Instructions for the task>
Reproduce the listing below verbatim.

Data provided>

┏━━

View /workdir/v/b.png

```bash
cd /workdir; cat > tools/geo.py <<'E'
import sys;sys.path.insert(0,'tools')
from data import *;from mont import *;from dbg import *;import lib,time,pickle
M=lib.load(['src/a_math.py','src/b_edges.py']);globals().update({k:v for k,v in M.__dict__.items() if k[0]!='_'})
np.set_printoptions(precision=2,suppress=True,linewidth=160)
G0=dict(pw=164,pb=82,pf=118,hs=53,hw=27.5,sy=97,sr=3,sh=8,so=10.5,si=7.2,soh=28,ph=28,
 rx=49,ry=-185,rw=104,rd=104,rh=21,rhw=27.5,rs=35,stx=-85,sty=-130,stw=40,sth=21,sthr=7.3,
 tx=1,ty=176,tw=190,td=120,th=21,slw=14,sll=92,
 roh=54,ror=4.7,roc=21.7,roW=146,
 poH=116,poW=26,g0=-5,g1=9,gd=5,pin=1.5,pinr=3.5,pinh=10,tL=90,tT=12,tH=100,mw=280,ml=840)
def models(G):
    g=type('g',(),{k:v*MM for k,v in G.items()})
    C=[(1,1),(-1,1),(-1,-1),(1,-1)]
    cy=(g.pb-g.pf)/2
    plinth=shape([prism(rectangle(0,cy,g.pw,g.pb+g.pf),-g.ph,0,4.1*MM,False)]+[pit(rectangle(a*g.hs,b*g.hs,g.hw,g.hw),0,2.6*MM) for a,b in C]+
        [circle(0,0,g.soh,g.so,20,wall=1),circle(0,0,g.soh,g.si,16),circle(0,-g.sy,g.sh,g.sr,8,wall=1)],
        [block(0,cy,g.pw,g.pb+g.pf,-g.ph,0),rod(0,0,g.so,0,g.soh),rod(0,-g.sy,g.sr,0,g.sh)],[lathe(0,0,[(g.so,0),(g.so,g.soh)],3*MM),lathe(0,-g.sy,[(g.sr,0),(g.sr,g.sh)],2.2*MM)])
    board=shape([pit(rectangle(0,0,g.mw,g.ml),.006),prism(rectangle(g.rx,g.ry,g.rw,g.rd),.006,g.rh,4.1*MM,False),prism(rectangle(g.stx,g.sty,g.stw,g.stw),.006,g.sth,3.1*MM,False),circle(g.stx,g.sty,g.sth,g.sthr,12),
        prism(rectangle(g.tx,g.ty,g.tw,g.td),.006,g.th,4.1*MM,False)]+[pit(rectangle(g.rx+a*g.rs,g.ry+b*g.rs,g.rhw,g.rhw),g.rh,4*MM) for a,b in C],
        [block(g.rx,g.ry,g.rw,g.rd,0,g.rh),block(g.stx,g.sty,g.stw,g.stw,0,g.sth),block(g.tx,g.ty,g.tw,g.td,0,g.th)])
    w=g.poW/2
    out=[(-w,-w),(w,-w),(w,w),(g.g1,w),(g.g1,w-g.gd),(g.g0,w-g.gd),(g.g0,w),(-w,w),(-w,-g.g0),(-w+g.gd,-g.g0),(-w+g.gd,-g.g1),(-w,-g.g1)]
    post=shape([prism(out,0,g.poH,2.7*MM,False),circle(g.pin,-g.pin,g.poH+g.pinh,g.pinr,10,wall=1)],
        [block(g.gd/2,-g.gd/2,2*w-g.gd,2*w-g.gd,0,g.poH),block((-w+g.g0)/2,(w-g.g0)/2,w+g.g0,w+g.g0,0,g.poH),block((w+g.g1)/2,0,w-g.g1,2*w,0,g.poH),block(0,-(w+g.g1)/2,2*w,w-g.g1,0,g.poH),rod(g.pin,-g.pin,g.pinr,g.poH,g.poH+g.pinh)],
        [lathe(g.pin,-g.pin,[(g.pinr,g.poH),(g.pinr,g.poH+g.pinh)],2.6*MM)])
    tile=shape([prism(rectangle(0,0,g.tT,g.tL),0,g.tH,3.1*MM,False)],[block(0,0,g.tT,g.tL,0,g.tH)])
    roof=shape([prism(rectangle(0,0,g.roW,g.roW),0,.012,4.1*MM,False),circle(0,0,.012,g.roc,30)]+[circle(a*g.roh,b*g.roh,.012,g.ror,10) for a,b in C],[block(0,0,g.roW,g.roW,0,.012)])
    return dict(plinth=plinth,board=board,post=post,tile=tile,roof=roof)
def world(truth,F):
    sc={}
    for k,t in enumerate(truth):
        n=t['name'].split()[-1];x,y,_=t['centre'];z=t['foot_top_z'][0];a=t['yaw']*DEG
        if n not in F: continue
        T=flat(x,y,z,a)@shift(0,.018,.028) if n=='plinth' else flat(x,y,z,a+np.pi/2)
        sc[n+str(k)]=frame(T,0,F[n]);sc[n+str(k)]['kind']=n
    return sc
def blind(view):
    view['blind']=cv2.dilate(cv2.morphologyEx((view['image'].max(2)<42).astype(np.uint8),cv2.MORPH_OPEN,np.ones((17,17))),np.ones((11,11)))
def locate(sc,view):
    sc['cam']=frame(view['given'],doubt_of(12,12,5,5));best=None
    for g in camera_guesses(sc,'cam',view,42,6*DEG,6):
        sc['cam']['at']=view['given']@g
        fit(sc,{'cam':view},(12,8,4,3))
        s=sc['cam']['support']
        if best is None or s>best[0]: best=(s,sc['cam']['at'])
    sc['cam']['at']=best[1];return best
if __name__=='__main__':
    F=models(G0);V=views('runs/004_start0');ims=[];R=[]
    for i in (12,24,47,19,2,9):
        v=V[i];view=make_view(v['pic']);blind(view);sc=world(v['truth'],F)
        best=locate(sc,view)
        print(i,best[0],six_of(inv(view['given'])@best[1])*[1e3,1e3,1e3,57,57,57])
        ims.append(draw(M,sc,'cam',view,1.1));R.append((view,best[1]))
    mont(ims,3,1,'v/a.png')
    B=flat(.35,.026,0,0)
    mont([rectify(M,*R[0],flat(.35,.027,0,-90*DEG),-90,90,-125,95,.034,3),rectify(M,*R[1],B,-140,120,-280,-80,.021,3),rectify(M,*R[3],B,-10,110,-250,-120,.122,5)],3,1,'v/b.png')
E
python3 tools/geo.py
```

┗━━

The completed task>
View /workdir/v/b.png

```bash
cd /workdir; cat > tools/geo.py <<'E'
import sys;sys.path.insert(0,'tools')
from data import *;from mont import *;from dbg import *;import lib,time,pickle
M=lib.load(['src/a_math.py','src/b_edges.py']);globals().update({k:v for k,v in M.__dict__.items() if k[0]!='_'})
np.set_printoptions(precision=2,suppress=True,linewidth=160)
G0=dict(pw=164,pb=82,pf=118,hs=53,hw=27.5,sy=97,sr=3,sh=8,so=10.5,si=7.2,soh=28,ph=28,
 rx=49,ry=-185,rw=104,rd=104,rh=21,rhw=27.5,rs=35,stx=-85,sty=-130,stw=40,sth=21,sthr=7.3,
 tx=1,ty=176,tw=190,td=120,th=21,slw=14,sll=92,
 roh=54,ror=4.7,roc=21.7,roW=146,
 poH=116,poW=26,g0=-5,g1=9,gd=5,pin=1.5,pinr=3.5,pinh=10,tL=90,tT=12,tH=100,mw=280,ml=840)
def models(G):
    g=type('g',(),{k:v*MM for k,v in G.items()})
    C=[(1,1),(-1,1),(-1,-1),(1,-1)]
    cy=(g.pb-g.pf)/2
    plinth=shape([prism(rectangle(0,cy,g.pw,g.pb+g.pf),-g.ph,0,4.1*MM,False)]+[pit(rectangle(a*g.hs,b*g.hs,g.hw,g.hw),0,2.6*MM) for a,b in C]+
        [circle(0,0,g.soh,g.so,20,wall=1),circle(0,0,g.soh,g.si,16),circle(0,-g.sy,g.sh,g.sr,8,wall=1)],
        [block(0,cy,g.pw,g.pb+g.pf,-g.ph,0),rod(0,0,g.so,0,g.soh),rod(0,-g.sy,g.sr,0,g.sh)],[lathe(0,0,[(g.so,0),(g.so,g.soh)],3*MM),lathe(0,-g.sy,[(g.sr,0),(g.sr,g.sh)],2.2*MM)])
    board=shape([pit(rectangle(0,0,g.mw,g.ml),.006),prism(rectangle(g.rx,g.ry,g.rw,g.rd),.006,g.rh,4.1*MM,False),prism(rectangle(g.stx,g.sty,g.stw,g.stw),.006,g.sth,3.1*MM,False),circle(g.stx,g.sty,g.sth,g.sthr,12),
        prism(rectangle(g.tx,g.ty,g.tw,g.td),.006,g.th,4.1*MM,False)]+[pit(rectangle(g.rx+a*g.rs,g.ry+b*g.rs,g.rhw,g.rhw),g.rh,4*MM) for a,b in C],
        [block(g.rx,g.ry,g.rw,g.rd,0,g.rh),block(g.stx,g.sty,g.stw,g.stw,0,g.sth),block(g.tx,g.ty,g.tw,g.td,0,g.th)])
    w=g.poW/2
    out=[(-w,-w),(w,-w),(w,w),(g.g1,w),(g.g1,w-g.gd),(g.g0,w-g.gd),(g.g0,w),(-w,w),(-w,-g.g0),(-w+g.gd,-g.g0),(-w+g.gd,-g.g1),(-w,-g.g1)]
    post=shape([prism(out,0,g.poH,2.7*MM,False),circle(g.pin,-g.pin,g.poH+g.pinh,g.pinr,10,wall=1)],
        [block(g.gd/2,-g.gd/2,2*w-g.gd,2*w-g.gd,0,g.poH),block((-w+g.g0)/2,(w-g.g0)/2,w+g.g0,w+g.g0,0,g.poH),block((w+g.g1)/2,0,w-g.g1,2*w,0,g.poH),block(0,-(w+g.g1)/2,2*w,w-g.g1,0,g.poH),rod(g.pin,-g.pin,g.pinr,g.poH,g.poH+g.pinh)],
        [lathe(g.pin,-g.pin,[(g.pinr,g.poH),(g.pinr,g.poH+g.pinh)],2.6*MM)])
    tile=shape([prism(rectangle(0,0,g.tT,g.tL),0,g.tH,3.1*MM,False)],[block(0,0,g.tT,g.tL,0,g.tH)])
    roof=shape([prism(rectangle(0,0,g.roW,g.roW),0,.012,4.1*MM,False),circle(0,0,.012,g.roc,30)]+[circle(a*g.roh,b*g.roh,.012,g.ror,10) for a,b in C],[block(0,0,g.roW,g.roW,0,.012)])
    return dict(plinth=plinth,board=board,post=post,tile=tile,roof=roof)
def world(truth,F):
    sc={}
    for k,t in enumerate(truth):
        n=t['name'].split()[-1];x,y,_=t['centre'];z=t['foot_top_z'][0];a=t['yaw']*DEG
        if n not in F: continue
        T=flat(x,y,z,a)@shift(0,.018,.028) if n=='plinth' else flat(x,y,z,a+np.pi/2)
        sc[n+str(k)]=frame(T,0,F[n]);sc[n+str(k)]['kind']=n
    return sc
def blind(view):
    view['blind']=cv2.dilate(cv2.morphologyEx((view['image'].max(2)<42).astype(np.uint8),cv2.MORPH_OPEN,np.ones((17,17))),np.ones((11,11)))
def locate(sc,view):
    sc['cam']=frame(view['given'],doubt_of(12,12,5,5));best=None
    for g in camera_guesses(sc,'cam',view,42,6*DEG,6):
        sc['cam']['at']=view['given']@g
        fit(sc,{'cam':view},(12,8,4,3))
        s=sc['cam']['support']
        if best is None or s>best[0]: best=(s,sc['cam']['at'])
    sc['cam']['at']=best[1];return best
if __name__=='__main__':
    F=models(G0);V=views('runs/004_start0');ims=[];R=[]
    for i in (12,24,47,19,2,9):
        v=V[i];view=make_view(v['pic']);blind(view);sc=world(v['truth'],F)
        best=locate(sc,view)
        print(i,best[0],six_of(inv(view['given'])@best[1])*[1e3,1e3,1e3,57,57,57])
        ims.append(draw(M,sc,'cam',view,1.1));R.append((view,best[1]))
    mont(ims,3,1,'v/a.png')
    B=flat(.35,.026,0,0)
    mont([rectify(M,*R[0],flat(.35,.027,0,-90*DEG),-90,90,-125,95,.034,3),rectify(M,*R[1],B,-140,120,-280,-80,.021,3),rectify(M,*R[3],B,-10,110,-250,-120,.122,5)],3,1,'v/b.png')
E
python3 tools/geo.py
```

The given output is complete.